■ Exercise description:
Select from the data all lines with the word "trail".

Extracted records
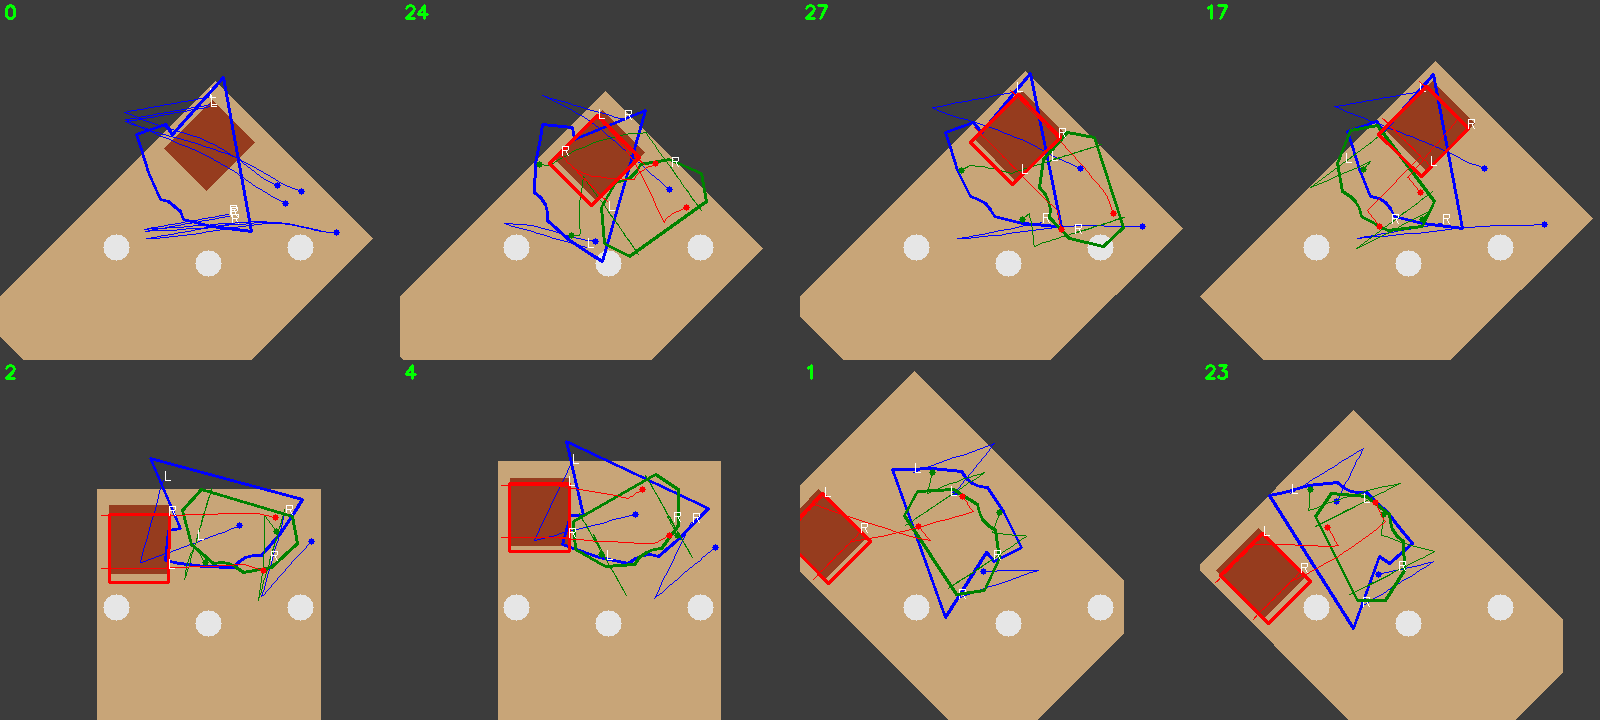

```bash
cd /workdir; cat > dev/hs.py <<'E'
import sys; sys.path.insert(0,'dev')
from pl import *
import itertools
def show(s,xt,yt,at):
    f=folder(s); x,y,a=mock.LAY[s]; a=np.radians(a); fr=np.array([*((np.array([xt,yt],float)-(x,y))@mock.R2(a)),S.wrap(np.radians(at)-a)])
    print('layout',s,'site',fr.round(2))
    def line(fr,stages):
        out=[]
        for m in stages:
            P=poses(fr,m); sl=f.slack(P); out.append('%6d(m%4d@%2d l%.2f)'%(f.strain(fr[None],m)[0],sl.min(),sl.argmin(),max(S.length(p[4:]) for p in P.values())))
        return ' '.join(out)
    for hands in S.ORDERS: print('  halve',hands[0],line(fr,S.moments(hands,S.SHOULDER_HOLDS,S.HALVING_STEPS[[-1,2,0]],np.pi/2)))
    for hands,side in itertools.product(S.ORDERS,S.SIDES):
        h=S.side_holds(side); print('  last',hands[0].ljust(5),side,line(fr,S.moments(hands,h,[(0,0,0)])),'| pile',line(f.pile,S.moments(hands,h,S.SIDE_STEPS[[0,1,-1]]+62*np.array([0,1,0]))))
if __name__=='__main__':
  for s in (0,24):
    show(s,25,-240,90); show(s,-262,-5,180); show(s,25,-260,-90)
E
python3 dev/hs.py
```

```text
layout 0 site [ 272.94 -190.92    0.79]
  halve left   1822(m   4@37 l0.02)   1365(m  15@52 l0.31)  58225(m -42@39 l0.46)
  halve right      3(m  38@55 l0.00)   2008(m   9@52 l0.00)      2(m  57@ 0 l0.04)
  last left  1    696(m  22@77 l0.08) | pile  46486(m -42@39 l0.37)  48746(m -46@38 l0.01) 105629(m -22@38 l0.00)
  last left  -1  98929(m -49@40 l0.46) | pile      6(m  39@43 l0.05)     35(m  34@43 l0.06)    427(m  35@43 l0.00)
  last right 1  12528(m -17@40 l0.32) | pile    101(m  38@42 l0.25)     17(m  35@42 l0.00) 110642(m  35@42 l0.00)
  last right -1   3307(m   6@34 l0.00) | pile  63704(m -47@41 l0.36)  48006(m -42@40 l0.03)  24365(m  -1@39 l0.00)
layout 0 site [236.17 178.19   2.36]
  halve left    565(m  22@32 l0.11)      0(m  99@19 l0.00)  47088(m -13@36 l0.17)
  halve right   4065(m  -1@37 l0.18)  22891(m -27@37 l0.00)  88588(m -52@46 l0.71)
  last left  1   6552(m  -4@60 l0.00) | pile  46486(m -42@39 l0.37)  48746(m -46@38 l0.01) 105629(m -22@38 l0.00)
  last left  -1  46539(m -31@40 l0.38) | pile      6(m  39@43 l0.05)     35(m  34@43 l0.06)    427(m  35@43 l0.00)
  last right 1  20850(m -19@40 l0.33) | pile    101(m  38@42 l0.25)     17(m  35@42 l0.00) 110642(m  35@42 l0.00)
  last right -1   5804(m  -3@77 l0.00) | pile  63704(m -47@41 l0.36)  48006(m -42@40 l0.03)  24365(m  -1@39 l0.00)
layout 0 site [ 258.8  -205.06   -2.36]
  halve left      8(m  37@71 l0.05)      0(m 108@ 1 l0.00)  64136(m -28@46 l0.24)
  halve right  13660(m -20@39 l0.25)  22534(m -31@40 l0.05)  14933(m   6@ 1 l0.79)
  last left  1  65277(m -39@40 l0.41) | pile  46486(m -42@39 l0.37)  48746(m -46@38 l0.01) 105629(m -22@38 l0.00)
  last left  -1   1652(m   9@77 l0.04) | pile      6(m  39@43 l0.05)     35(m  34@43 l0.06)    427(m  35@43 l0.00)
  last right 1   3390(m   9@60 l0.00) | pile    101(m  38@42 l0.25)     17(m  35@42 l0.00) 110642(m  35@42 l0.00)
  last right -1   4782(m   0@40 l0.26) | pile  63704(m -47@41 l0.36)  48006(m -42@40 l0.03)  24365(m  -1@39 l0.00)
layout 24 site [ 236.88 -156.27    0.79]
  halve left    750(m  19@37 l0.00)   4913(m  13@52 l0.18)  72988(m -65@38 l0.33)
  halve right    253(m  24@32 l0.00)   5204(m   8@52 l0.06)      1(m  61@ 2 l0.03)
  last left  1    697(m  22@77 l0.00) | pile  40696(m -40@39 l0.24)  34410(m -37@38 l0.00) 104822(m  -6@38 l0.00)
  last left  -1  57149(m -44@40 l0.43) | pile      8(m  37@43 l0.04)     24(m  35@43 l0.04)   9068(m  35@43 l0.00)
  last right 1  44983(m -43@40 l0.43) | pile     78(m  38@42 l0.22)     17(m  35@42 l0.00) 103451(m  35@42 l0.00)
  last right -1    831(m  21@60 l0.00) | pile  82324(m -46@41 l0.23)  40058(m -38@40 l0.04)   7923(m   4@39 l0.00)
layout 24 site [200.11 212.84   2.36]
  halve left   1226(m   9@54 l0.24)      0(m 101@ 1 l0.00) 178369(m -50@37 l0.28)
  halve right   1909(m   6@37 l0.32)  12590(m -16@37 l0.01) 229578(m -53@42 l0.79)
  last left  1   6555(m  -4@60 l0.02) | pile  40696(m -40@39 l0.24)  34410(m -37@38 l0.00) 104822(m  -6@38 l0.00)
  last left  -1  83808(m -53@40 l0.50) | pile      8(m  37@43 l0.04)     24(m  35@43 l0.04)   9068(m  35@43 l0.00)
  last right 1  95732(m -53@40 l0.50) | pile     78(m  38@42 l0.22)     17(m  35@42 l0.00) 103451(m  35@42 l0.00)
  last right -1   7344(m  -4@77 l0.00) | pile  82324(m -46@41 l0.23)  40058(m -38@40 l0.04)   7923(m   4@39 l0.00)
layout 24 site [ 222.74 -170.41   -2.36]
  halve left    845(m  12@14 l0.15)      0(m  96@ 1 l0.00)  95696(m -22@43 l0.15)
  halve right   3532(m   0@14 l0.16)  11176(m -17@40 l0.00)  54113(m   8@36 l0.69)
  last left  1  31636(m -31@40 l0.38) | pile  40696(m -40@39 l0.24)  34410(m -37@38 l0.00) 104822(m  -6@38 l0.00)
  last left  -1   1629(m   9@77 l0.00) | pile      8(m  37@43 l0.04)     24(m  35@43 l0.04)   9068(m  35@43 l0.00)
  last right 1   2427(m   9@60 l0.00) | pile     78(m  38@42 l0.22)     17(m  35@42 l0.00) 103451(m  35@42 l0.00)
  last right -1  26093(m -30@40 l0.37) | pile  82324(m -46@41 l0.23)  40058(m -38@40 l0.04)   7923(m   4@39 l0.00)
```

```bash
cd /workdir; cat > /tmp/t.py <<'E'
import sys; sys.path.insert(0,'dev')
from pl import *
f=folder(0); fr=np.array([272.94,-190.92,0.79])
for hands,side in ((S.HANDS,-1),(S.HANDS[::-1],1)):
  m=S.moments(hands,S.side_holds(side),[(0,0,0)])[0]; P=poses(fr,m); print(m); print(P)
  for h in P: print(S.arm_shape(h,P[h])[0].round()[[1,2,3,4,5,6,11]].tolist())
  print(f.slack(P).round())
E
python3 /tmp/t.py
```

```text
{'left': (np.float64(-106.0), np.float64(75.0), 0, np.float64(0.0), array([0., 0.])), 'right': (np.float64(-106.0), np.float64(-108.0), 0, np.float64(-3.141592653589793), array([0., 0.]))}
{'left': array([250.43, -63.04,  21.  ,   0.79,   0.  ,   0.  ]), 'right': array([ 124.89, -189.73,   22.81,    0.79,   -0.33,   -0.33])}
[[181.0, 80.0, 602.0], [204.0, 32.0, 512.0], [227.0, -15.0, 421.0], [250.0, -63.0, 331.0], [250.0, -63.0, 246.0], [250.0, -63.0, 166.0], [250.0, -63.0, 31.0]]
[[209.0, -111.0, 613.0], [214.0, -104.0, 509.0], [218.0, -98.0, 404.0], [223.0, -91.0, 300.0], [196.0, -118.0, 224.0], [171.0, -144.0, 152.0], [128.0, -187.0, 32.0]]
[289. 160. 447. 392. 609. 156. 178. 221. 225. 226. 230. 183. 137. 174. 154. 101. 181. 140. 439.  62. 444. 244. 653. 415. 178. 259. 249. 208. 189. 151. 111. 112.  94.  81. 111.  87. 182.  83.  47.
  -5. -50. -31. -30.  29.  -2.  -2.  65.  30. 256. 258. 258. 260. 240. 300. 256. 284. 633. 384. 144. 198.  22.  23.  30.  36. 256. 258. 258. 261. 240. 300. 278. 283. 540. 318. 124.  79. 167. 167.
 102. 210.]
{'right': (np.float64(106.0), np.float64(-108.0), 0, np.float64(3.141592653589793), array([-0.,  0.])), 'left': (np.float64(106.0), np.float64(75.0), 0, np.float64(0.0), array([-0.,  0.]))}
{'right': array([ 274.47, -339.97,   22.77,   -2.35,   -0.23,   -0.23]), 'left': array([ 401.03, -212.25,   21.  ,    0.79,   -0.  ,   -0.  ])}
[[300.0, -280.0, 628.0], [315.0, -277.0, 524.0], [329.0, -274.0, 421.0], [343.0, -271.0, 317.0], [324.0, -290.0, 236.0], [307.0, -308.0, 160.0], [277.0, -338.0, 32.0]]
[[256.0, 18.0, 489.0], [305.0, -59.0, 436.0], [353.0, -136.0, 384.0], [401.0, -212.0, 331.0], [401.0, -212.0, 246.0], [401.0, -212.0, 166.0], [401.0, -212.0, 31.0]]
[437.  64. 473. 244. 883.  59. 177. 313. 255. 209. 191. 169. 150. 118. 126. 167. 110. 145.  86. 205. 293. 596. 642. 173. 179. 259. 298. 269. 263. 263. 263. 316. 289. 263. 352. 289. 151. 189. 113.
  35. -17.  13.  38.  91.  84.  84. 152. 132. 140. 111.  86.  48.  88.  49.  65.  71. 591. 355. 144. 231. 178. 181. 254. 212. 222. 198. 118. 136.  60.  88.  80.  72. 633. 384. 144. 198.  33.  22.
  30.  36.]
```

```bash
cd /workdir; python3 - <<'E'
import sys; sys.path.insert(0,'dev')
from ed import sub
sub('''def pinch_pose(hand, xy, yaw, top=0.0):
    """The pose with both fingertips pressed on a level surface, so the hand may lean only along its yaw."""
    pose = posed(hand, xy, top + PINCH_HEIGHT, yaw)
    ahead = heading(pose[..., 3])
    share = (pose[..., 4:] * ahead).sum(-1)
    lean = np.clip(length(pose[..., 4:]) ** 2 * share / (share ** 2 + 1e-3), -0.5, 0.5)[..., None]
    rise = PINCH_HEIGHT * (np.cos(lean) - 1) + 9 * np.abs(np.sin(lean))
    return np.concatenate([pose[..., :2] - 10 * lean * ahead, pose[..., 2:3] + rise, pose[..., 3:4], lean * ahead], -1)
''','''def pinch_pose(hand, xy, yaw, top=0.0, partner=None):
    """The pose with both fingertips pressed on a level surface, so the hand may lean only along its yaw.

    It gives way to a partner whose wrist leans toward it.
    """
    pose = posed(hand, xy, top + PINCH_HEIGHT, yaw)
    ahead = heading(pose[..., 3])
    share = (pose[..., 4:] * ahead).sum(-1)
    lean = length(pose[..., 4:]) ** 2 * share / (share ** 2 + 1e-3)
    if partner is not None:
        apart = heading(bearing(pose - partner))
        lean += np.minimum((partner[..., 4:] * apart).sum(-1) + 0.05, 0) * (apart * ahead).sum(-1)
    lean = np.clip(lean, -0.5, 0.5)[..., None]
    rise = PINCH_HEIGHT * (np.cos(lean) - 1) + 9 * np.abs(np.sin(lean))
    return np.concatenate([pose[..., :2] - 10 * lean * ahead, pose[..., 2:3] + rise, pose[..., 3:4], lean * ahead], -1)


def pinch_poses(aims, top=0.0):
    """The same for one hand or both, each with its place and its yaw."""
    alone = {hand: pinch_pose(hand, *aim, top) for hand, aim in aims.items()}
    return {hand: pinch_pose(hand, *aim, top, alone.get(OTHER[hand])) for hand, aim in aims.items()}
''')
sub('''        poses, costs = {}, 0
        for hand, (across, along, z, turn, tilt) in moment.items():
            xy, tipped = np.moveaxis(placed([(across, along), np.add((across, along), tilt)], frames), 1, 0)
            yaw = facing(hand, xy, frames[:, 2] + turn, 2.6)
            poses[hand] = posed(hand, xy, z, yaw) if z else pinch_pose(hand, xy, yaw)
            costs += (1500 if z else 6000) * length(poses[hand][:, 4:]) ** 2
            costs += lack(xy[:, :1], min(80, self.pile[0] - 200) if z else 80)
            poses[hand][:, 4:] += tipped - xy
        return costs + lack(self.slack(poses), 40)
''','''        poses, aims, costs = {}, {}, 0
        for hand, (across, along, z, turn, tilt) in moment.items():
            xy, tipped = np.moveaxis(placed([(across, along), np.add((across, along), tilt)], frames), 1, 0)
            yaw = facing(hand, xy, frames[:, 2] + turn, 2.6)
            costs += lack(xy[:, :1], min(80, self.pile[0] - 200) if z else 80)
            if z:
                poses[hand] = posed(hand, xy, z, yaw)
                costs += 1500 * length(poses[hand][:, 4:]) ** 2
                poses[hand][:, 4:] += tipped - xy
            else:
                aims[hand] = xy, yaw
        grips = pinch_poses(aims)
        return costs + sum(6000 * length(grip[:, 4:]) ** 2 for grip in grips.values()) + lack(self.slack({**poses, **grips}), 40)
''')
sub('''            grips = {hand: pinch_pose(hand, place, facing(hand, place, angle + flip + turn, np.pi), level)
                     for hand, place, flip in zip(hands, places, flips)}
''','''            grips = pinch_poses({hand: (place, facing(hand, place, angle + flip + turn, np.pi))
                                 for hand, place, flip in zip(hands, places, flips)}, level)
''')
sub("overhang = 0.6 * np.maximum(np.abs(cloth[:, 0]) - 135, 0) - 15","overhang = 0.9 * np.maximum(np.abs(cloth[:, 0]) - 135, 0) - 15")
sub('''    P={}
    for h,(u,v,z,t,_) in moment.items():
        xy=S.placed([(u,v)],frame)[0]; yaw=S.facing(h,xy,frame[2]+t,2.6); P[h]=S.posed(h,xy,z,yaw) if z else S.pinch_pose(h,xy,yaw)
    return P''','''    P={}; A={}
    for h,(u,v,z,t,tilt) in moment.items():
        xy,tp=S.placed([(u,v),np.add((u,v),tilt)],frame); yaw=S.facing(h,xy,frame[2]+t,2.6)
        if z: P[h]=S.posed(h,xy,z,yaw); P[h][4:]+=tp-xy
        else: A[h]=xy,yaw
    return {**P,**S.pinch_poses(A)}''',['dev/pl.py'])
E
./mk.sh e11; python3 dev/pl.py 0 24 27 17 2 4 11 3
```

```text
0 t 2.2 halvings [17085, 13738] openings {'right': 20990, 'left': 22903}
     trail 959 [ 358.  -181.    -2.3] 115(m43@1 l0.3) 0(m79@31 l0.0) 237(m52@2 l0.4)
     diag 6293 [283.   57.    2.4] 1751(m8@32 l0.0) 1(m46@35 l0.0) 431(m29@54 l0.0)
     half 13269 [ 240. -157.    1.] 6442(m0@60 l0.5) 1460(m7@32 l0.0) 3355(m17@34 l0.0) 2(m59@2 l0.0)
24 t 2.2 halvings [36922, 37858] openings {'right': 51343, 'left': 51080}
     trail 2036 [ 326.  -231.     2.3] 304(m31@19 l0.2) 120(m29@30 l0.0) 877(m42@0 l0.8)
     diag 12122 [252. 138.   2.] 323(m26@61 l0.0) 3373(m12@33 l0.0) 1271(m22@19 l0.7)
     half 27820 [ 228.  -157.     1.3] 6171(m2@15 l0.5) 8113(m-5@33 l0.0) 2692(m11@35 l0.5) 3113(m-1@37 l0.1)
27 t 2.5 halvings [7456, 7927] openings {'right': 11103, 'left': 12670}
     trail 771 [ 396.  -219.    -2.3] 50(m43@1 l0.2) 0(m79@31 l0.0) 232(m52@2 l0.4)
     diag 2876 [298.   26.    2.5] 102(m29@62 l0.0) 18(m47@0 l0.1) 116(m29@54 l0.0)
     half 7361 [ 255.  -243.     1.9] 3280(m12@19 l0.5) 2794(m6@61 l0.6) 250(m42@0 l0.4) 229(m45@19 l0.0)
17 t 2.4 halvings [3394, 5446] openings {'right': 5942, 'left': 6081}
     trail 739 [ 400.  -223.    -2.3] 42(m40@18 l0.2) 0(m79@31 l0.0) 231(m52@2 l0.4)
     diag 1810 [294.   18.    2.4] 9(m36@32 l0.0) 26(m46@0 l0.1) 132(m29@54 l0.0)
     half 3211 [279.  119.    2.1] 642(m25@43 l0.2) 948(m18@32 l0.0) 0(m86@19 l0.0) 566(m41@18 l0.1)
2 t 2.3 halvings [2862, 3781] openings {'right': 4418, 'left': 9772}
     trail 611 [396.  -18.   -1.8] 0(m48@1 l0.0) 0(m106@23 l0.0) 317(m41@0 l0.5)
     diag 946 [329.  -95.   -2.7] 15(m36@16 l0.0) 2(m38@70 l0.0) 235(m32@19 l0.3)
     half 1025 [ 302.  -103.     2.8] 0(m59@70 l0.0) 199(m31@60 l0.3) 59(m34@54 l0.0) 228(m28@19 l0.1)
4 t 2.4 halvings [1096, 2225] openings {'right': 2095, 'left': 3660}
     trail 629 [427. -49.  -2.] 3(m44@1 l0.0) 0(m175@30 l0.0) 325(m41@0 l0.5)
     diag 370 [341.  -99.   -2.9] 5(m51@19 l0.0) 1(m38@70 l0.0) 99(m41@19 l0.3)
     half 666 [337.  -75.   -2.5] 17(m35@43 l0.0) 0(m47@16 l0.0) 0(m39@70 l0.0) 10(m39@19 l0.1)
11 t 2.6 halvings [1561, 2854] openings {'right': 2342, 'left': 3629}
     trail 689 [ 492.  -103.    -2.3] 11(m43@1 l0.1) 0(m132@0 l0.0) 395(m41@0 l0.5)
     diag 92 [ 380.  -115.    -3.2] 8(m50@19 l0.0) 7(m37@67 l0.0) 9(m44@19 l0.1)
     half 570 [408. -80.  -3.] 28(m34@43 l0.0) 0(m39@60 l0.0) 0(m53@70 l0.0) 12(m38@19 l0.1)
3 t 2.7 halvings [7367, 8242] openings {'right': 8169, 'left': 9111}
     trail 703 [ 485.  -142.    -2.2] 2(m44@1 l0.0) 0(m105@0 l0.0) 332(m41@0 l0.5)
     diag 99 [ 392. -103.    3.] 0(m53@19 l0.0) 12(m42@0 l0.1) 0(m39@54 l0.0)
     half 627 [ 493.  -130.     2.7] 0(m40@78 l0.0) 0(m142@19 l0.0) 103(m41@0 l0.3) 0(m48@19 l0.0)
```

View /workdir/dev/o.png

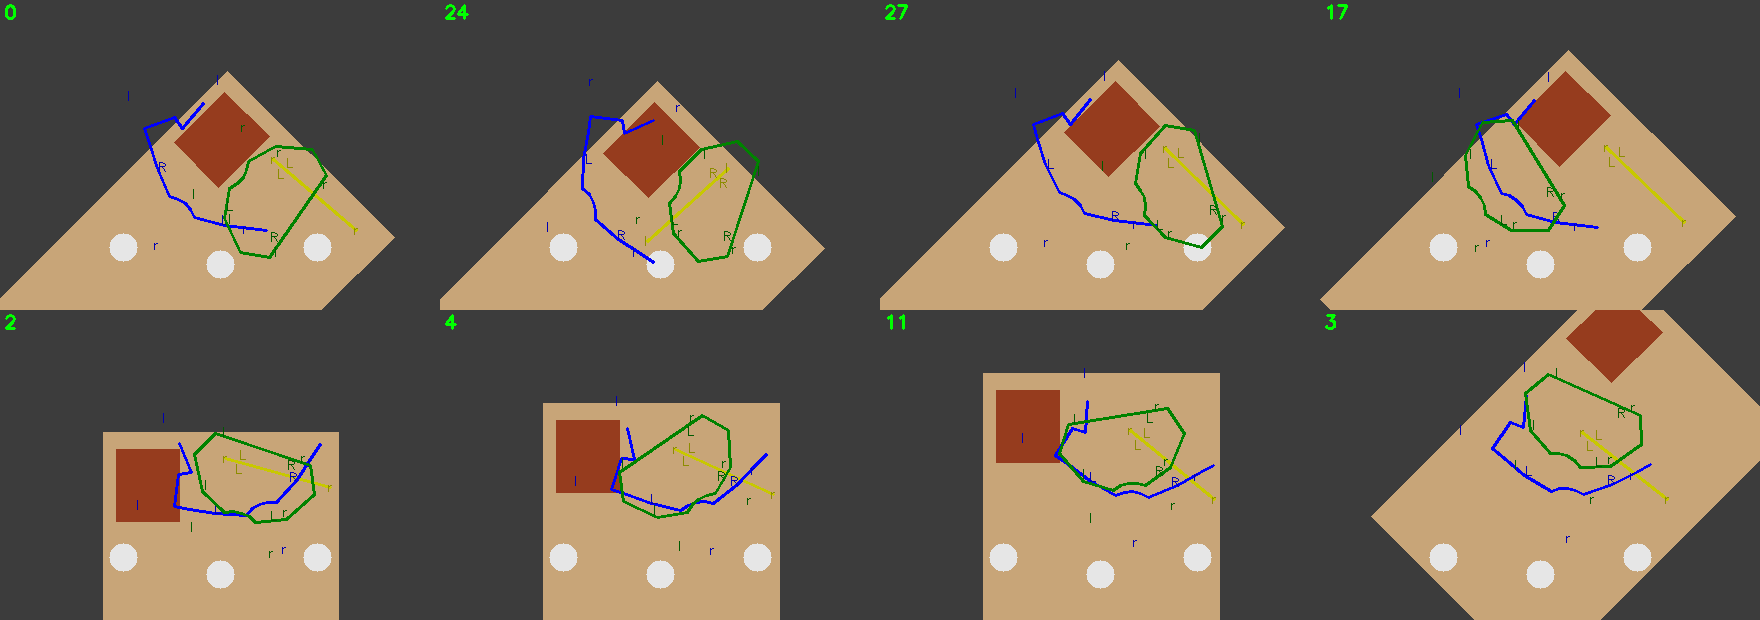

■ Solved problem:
     trail 959 [ 358.  -181.    -2.3] 115(m43@1 l0.3) 0(m79@31 l0.0) 237(m52@2 l0.4)
     trail 2036 [ 326.  -231.     2.3] 304(m31@19 l0.2) 120(m29@30 l0.0) 877(m42@0 l0.8)
     trail 771 [ 396.  -219.    -2.3] 50(m43@1 l0.2) 0(m79@31 l0.0) 232(m52@2 l0.4)
     trail 739 [ 400.  -223.    -2.3] 42(m40@18 l0.2) 0(m79@31 l0.0) 231(m52@2 l0.4)
     trail 611 [396.  -18.   -1.8] 0(m48@1 l0.0) 0(m106@23 l0.0) 317(m41@0 l0.5)
     trail 629 [427. -49.  -2.] 3(m44@1 l0.0) 0(m175@30 l0.0) 325(m41@0 l0.5)
     trail 689 [ 492.  -103.    -2.3] 11(m43@1 l0.1) 0(m132@0 l0.0) 395(m41@0 l0.5)
     trail 703 [ 485.  -142.    -2.2] 2(m44@1 l0.0) 0(m105@0 l0.0) 332(m41@0 l0.5)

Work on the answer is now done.